- Film poster
- Traditional Chinese: 上位
- Simplified Chinese: 上位
- Hanyu Pinyin: Shàngweì
- Directed by: Guan Xiaojie
- Written by: Guan Xiaojie
- Produced by: Gu Fangfang Wang Helin Zhu Wenting Wang Zi
- Starring: Zhao Yihuan Wen Zhuo Hu Yue Wen Mengyang You Yitian Ruo Qi
- Cinematography: Zhong Shuo
- Edited by: He Jianyu
- Music by: Lü Liusheng
- Production companies: GEABIES Bale Beijing Youyuan Film and Television Company
- Release date: 28 February 2013 (China);
- Running time: 93 minutes
- Country: China
- Language: Mandarin
- Box office: ¥200 million

= Struggle (2013 film) =

Struggle is a 2013 Chinese teen film directed and written by Guan Xiaojie, starring Zhao Yihuan, Wen Zhuo, Hu Yue, Wen Mengyang, You Yitian, and Ruo Qi.

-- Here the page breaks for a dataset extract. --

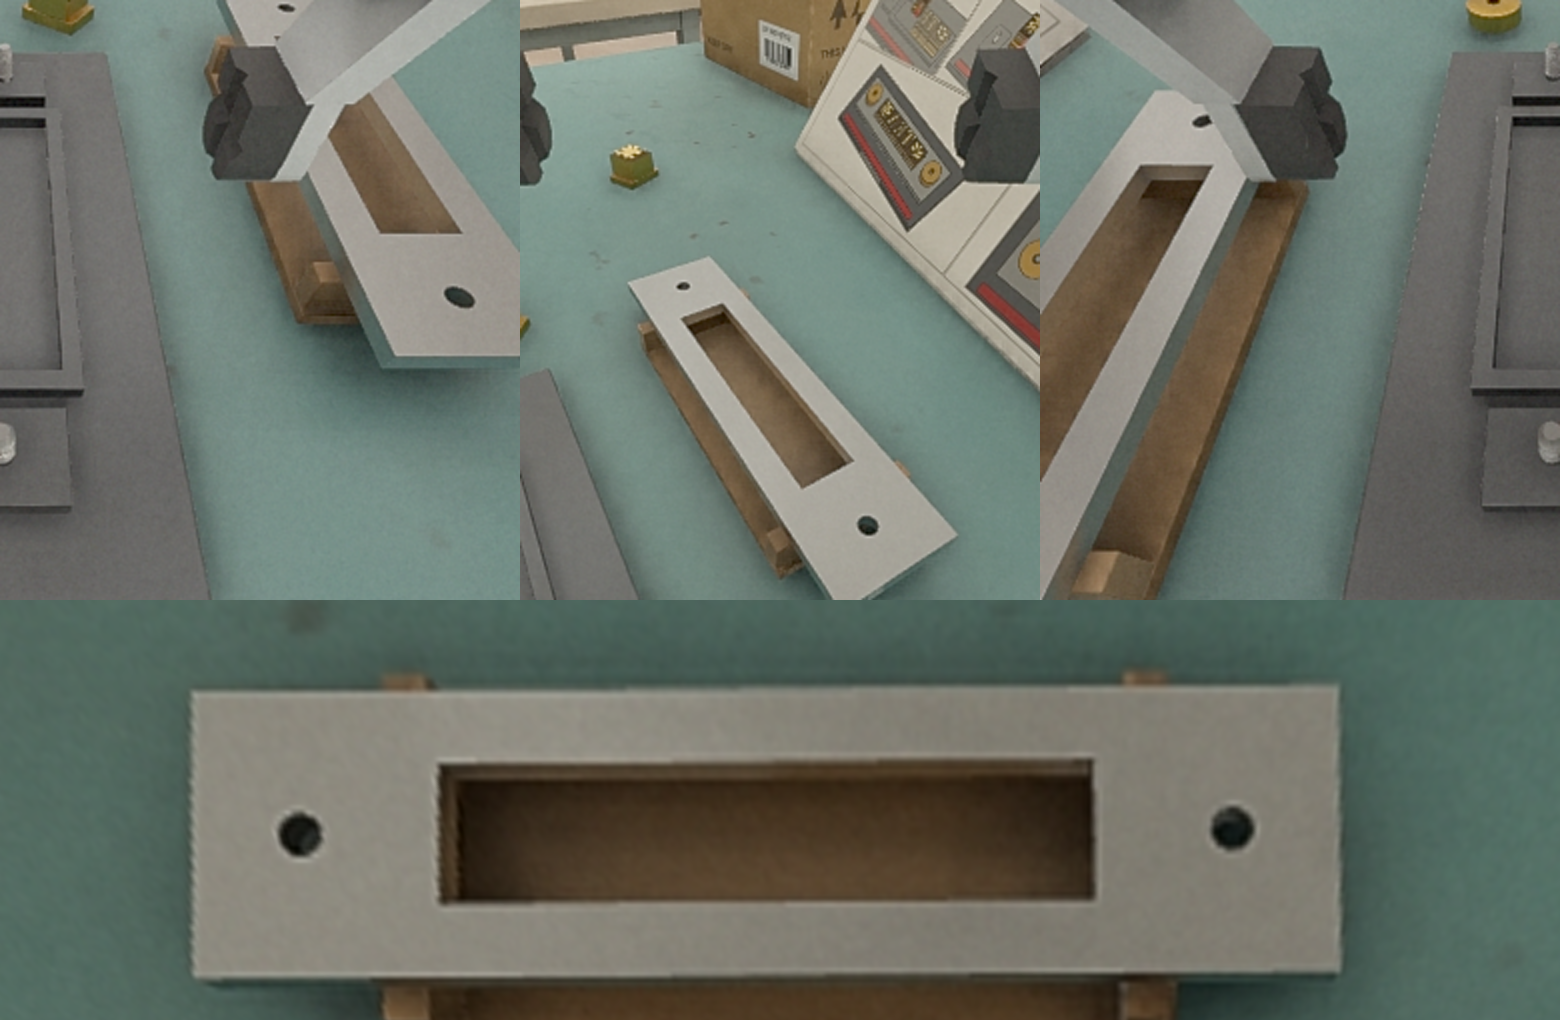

Within a month the film grossed ¥200 million in China.

==Cast==
- Zhao Yihuan as Li Ruoxi
- Wen Zhuo as Wen Feng
- Wen Mengyang as Qiao Zi
- Hu Yue as Mengmeng
- You Yitian as Siqi
- Ruo Qi as Sister CICI
- Qin Hanlei as Qin Shou
- Li Hongtao as the deputy director
- Yin Zhe as Sister Mimi

==Production==
This film was shot in Beijing Xingmei Jinchen Studios.

==Music==
- You Yitian - "One Day"
- Zhang Yuanyuan - "The One Which You Were In The Past"
- Zhao Yihuan - "Eidolon Wonderland"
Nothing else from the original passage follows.